Grave lutto nella boxe

Morta la leggenda della boxe

La boxe perde una leggenda

Si è spento a 66 anni Marvin Hagler, leggenda della boxe, nella categoria dei pesi medi.

è stato uno dei più grandi pesi medi di tutti i tempi. indimenticabili le sue battaglie, con Vito Antuofermo, Thomas Hearns, Sugar Ray Leonard

il soprannome lo descriveva alla perfezione: ‘The Marvelous’, ‘Il Meraviglioso’. Meravigliosa era la sua tecnica, meravigliosa era la sua forza di carattere sul ring, la capacità di tenere duro per arrivare ai vertici anche nei momenti di difficoltà. Mancino, potente. La boxe ce l’aveva nel sangue, probabilmente da quando, all’età di 13 anni, si trasferì con la famiglia a Brockton, città nota per aver dato i natali al grandissimo Rocky Marciano.

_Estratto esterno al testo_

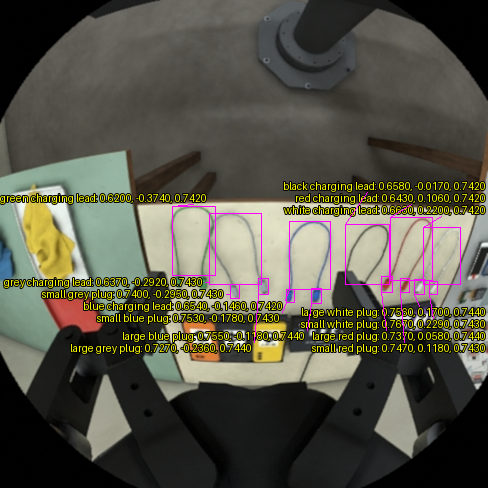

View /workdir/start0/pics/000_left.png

Come nelle storie più belle, una gavetta interminabile, dovette aspettare ben 6 anni e 49 incontri per battersi per il titolo mondiale. Un’attesa incredibile, soprattutto se paragonata a quella di qualche pugile attuale che, anche per il proliferare delle sigle, ha la grande chance dopo pochi match. Quella chance Hagler la ottenne per il 30 novembre 1979, una data che lo scolpì nella memoria degli appassionati italiani. Contro Vito Antuofermo, nato a Palo del Colle emigrato negli Stati Uniti, fu una battaglia selvaggia. Dopo 15 riprese Hagler l’aveva spuntata, ma un finale commovente di Antuofermo, ridotto ad una maschera di sangue (ricordiamo che Antuofermo aveva le sopracciglia “delicate” tendeva molto al sanguinamento, tant’è che risulta il pugile con il record di punti al volto nella sua carriera, ben 359 punti) convinse i giudici a dare il match pari, lasciando il titolo nelle mani dell’italiano che ne era detentore.

Il titolo

Ma l’appuntamento fu solo rinviato. Hagler quella corona se la prese di forza nel 1980 alla Wembley Arena di Londra, quando distrusse un inglese dagli occhi di ghiaccio, Alan Minter, che due anni prima con i suoi colpi aveva causato la morte del pugile di Tarquinia Angelo Jacopucci. In una notte intrisa di razzismo, molti aderenti al National Front, vedendo il loro pugile distrutto in tre round, scatenarono l’inferno lanciando sul ring qualunque cosa capitasse tra le loro mani

Ma ormai il titolo era di Hagler. Ci mise tanto a prenderselo, ma una volta compiuta la missione se lo tenne a lungo, senza mai tirarsi indietro di fronte a nessuno. Sette anni di regno e dodici difese. Affrontò tutti i migliori, da Roberto Duran a Thomas Hearns a John Mugabi

Fino allo spettacolare ma controverso ultimo match, contro Ray Sugar Leonard. Quando i giudici diederò il verdetto a Leonard, si sentì defraudato e disse basta. Smise di boxare.

Amava l’Italia. Si era trasferito a Milano, aveva anche tentato la carriera cinematografica (il ruolo più conosciuto in un film di medio successo dal titolo Indio), la moglie era napoletana e lui si era persino appassionato al calcio: simpatizzava per la Sampdoria. L’Italia amava lui. Come quando nell’ottobre del 1982 difese il titolo contro Fulgencio Obelmeijas al Teatro Ariston di Sanremo, un prodigio organizzativo di Rodolfo Sabbatini, il promoter romano che aveva stretto una collaborazione con uno dei grandi della boxe americana, Bob Arum. Il match iniziò alle 4 del mattino per permetterne la trasmissione in prima serata negli Stati Uniti, ma questo non scoraggiò nè il pubblico televisivo, nè tanto meno la folla che gremì il tempio della canzone. Hagler, mancino ma straordinariamente completo, quel match lo vinse alla quinta ripresa con un gancio destro.